The $500 (or More) Mistakes Small Businesses Make
Quick note: I usually send this newsletter on Mondays, but this week got away from me. Thanks for your patience—back to our regular schedule next week.
Recently, a client paid me for two hours to help get their LLC reinstated after administrative dissolution. The reason? They didn’t file their annual report. The report would have taken 15 minutes online. Instead, they paid reinstatement fees, my hourly rate, and dealt with weeks of uncertainty about their business status.
Completely avoidable.
Small business owners juggle everything from payroll to product development, and administrative details slip through the cracks. The frustrating part isn’t just the money—it’s that these mistakes are entirely preventable once you know what to watch for.
The Filing and License Trap
The mistake: Missing deadlines for annual reports, tax returns (income, sales, franchise), or letting business licenses and professional certifications expire. Or never getting the required licenses in the first place.

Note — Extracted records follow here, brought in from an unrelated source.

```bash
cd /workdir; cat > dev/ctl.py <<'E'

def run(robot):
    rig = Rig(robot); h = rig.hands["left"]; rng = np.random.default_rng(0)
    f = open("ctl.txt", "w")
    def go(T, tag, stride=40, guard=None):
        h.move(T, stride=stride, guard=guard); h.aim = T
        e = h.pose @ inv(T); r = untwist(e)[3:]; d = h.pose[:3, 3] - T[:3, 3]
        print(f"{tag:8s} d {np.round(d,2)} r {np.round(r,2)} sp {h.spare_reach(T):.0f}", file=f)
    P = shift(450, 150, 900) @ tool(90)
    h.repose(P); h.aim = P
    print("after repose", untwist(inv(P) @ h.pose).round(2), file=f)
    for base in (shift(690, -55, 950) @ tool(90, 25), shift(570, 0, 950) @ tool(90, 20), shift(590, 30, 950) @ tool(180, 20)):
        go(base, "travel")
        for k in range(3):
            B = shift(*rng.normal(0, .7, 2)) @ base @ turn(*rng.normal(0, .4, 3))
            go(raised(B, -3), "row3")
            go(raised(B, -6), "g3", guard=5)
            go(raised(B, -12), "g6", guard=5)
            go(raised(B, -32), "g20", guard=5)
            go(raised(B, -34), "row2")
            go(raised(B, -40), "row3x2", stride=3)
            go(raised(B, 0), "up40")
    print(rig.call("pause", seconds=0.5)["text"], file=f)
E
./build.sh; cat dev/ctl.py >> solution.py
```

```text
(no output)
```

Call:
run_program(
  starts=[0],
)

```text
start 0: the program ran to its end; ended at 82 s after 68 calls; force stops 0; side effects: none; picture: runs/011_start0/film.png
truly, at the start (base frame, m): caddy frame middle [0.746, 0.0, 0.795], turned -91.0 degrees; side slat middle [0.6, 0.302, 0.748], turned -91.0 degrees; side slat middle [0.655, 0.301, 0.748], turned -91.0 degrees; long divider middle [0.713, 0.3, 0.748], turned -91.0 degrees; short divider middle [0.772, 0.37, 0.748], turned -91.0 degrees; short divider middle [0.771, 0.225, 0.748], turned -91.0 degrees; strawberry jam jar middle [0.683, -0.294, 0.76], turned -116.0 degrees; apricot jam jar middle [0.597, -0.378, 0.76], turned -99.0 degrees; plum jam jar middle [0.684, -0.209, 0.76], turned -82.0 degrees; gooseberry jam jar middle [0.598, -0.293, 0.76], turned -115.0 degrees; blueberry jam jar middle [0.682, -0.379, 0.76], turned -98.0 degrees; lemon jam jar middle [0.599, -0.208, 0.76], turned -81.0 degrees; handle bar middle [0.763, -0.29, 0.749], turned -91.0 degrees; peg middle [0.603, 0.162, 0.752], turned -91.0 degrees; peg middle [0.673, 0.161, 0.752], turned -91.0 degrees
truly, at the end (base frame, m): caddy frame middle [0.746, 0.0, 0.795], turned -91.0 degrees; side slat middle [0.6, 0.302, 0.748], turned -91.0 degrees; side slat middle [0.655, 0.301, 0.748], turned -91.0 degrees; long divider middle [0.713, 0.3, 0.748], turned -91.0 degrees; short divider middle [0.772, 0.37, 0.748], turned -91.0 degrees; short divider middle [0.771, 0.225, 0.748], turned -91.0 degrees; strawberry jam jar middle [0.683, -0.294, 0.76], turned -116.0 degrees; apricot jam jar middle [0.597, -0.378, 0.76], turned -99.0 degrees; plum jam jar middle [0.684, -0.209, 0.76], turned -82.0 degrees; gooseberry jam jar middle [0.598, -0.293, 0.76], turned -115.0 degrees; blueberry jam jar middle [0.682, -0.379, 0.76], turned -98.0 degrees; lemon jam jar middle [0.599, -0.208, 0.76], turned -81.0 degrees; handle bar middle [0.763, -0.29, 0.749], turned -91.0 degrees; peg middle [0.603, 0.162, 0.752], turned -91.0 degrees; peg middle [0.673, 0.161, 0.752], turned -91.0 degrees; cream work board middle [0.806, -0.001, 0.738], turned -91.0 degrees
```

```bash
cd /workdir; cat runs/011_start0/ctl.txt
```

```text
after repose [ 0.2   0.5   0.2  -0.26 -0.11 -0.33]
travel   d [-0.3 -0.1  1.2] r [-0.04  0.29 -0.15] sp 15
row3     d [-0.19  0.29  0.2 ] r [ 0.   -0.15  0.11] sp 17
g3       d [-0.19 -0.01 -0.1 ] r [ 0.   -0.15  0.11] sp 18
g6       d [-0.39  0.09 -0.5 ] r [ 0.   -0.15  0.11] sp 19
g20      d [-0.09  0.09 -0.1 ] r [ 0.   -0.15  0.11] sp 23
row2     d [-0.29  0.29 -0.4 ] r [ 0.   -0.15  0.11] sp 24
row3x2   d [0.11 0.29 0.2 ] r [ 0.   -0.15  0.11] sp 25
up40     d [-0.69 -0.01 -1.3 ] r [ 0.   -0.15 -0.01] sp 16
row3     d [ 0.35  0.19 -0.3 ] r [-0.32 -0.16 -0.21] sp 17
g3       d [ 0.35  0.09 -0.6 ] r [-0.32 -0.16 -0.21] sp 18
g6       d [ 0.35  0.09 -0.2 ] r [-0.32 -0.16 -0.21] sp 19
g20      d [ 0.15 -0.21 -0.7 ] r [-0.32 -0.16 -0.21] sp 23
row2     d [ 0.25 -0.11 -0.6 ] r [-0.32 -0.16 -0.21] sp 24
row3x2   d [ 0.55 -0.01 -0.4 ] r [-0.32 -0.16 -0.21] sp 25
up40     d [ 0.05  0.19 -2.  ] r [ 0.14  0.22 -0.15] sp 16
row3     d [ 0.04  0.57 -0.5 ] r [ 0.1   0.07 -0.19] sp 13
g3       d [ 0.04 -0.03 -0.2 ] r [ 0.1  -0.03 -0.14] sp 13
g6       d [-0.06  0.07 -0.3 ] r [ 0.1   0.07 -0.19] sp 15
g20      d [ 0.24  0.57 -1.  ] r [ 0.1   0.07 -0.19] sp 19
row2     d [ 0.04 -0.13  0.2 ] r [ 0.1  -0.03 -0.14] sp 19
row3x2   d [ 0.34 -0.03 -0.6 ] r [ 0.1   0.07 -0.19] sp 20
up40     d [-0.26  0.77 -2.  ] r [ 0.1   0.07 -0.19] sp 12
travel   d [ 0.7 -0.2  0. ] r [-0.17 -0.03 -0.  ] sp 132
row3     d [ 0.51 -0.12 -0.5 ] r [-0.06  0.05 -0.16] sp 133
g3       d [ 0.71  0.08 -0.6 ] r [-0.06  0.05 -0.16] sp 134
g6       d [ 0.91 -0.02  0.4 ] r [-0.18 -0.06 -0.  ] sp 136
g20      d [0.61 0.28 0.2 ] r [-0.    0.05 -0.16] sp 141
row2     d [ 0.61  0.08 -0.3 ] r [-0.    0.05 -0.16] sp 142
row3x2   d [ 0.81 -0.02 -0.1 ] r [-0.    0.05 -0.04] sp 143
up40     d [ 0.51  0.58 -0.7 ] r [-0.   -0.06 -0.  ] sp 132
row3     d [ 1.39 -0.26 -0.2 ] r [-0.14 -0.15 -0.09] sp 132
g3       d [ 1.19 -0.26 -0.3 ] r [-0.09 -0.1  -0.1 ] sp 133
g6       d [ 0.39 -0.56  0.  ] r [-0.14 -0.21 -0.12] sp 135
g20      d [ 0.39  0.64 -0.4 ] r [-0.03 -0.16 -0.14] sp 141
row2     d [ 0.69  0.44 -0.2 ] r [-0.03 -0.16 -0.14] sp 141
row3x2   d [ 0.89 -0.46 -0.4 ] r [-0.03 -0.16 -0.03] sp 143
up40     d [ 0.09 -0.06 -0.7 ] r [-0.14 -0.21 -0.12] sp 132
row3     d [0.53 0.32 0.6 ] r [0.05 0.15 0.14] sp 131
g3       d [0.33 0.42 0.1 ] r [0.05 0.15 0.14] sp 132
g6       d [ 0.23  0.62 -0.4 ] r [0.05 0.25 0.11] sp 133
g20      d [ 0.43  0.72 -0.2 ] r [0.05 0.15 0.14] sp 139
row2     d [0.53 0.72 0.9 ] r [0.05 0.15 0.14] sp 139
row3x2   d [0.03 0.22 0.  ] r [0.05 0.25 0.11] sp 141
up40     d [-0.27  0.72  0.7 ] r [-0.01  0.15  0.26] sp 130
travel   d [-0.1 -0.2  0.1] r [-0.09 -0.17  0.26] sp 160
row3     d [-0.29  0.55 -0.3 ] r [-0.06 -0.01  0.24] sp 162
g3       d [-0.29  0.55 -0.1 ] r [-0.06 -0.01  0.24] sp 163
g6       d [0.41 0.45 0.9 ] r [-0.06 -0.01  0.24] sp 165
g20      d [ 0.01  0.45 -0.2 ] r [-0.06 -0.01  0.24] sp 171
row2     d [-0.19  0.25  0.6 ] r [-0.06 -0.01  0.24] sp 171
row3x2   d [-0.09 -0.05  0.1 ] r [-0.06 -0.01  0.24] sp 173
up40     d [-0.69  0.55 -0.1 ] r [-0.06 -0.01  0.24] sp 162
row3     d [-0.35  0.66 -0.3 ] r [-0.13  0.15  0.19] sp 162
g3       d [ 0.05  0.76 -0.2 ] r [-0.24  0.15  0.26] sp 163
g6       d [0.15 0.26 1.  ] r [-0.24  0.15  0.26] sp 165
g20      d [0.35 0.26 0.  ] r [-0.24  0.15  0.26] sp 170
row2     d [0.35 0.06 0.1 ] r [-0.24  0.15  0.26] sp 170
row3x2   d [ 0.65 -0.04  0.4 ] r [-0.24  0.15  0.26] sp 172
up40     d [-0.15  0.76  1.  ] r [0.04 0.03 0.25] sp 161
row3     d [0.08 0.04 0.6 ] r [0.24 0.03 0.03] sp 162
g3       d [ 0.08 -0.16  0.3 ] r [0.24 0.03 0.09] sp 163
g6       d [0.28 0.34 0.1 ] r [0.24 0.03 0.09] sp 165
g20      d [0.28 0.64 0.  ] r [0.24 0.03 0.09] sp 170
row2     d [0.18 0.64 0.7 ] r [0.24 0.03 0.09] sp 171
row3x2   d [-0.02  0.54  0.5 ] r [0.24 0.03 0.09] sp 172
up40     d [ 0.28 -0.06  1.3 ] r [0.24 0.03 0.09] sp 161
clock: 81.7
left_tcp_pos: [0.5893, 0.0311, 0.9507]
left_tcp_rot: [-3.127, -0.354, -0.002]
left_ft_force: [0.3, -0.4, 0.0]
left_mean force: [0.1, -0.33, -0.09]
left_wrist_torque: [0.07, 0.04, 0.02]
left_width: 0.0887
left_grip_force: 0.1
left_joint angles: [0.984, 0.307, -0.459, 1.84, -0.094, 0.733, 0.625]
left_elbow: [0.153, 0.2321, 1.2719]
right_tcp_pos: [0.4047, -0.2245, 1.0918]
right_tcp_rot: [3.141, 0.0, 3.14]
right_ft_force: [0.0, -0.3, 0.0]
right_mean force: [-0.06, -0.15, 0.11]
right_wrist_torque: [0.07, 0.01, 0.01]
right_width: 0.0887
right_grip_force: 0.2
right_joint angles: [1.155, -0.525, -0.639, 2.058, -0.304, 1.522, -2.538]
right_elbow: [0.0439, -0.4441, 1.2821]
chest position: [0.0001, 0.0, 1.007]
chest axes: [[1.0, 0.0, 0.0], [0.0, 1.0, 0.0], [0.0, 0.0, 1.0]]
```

The cost: Many states skip the late fee and go straight to administrative dissolution. Once dissolved, you’re paying reinstatement fees ($200-$500), potential penalties, legal fees, and dealing with business disruption. For tax returns, penalties and interest compound quickly into hundreds or thousands.
For licenses, continuing to operate with an expired license or without the proper license isn’t just administrative—it’s often a crime. Misdemeanor charges, fines, voided insurance, shut-downs, and penalties for every day you operated illegally.
How to avoid it: Set three reminders for every deadline: 60 days out, 30 days, and 7 days. Better yet, file early when you’re thinking about it. Keep a master spreadsheet of every recurring deadline: annual reports, tax filings, licenses, certifications, insurance renewals, domain registrations.
When you receive any license or permit, immediately calendar the expiration date with a 60-day advance reminder. Don’t wait for renewal notices—many jurisdictions don’t send them. If you’re licensed (contractor, real estate, cosmetology), check your state board website quarterly to verify your status is current.
If you’ve expanded services, verify you have all required licenses for what you’re actually doing now, not just what you did when you started.
The Sloppy Contract Problem
The mistake: Using incomplete contracts, verbal agreements, or outdated internet templates.
The cost: Simple contract disputes cost $2,000+ in legal fees. More complex issues run tens of thousands. The $500 version: hiring contractors without clear scope, engaging vendors without written payment terms, bringing on partners with handshakes.
Generic templates don’t include your state’s requirements, don’t address your business model, and haven’t been updated in years.
How to avoid it: Every business relationship involving money needs a written agreement. Period. A one-page document clearly stating who’s doing what, when, payment terms, and what happens if things go wrong beats nothing every time.
Invest in attorney-drafted templates for your common scenarios: client agreements, vendor contracts, independent contractor agreements, partnership terms. Costs $500-$2,000 upfront but you’ll use them for years.
Never leave these terms vague: scope of work, payment schedule, deadlines, ownership (especially intellectual property), and termination rights.
The Registered Agent Problem
The mistake: Not maintaining a proper registered agent or failing to update your address.
The cost: Miss legal notices because your registered agent information is wrong, and you face default judgments, tax penalties, or administrative dissolution. Reinstatement runs $200-$500.
Your registered agent is how the state and legal system contact your business for official matters. Wrong address means you miss critical tax notices, legal summons, and compliance deadlines.
How to avoid it: Use a registered agent service and pay the annual fee, or if serving as your own agent, update your address with the state immediately when you move. Check your state’s business registry online quarterly—takes five minutes.
The “I’ll Do It Later” Tax
These mistakes share one thing: they’re boring tasks pushed to the bottom of the list. Something’s always more urgent or interesting.
But these $500+ mistakes add up fast, accompanied by stress, embarrassment, and time fixing problems that shouldn’t exist.
If you’re thinking about selling your business someday, remember: every dollar of lost EBITDA reduces your business value by some multiple of EBITDA. Waste $2,000 annually on avoidable mistakes at a 3x multiple? That’s $6,000 off your sale price. At 5x, it’s $10,000. Small mistakes compound into real value destruction.
The good news? These are the easiest business problems to solve. You don’t need specialized expertise or capital. You need systems.
Block two hours next week to audit your compliance. Pull your formation documents, check license status, review policies, verify state filings are current. Set up calendar reminders to keep you out of trouble.
Your future self—and your bank account—will thank you.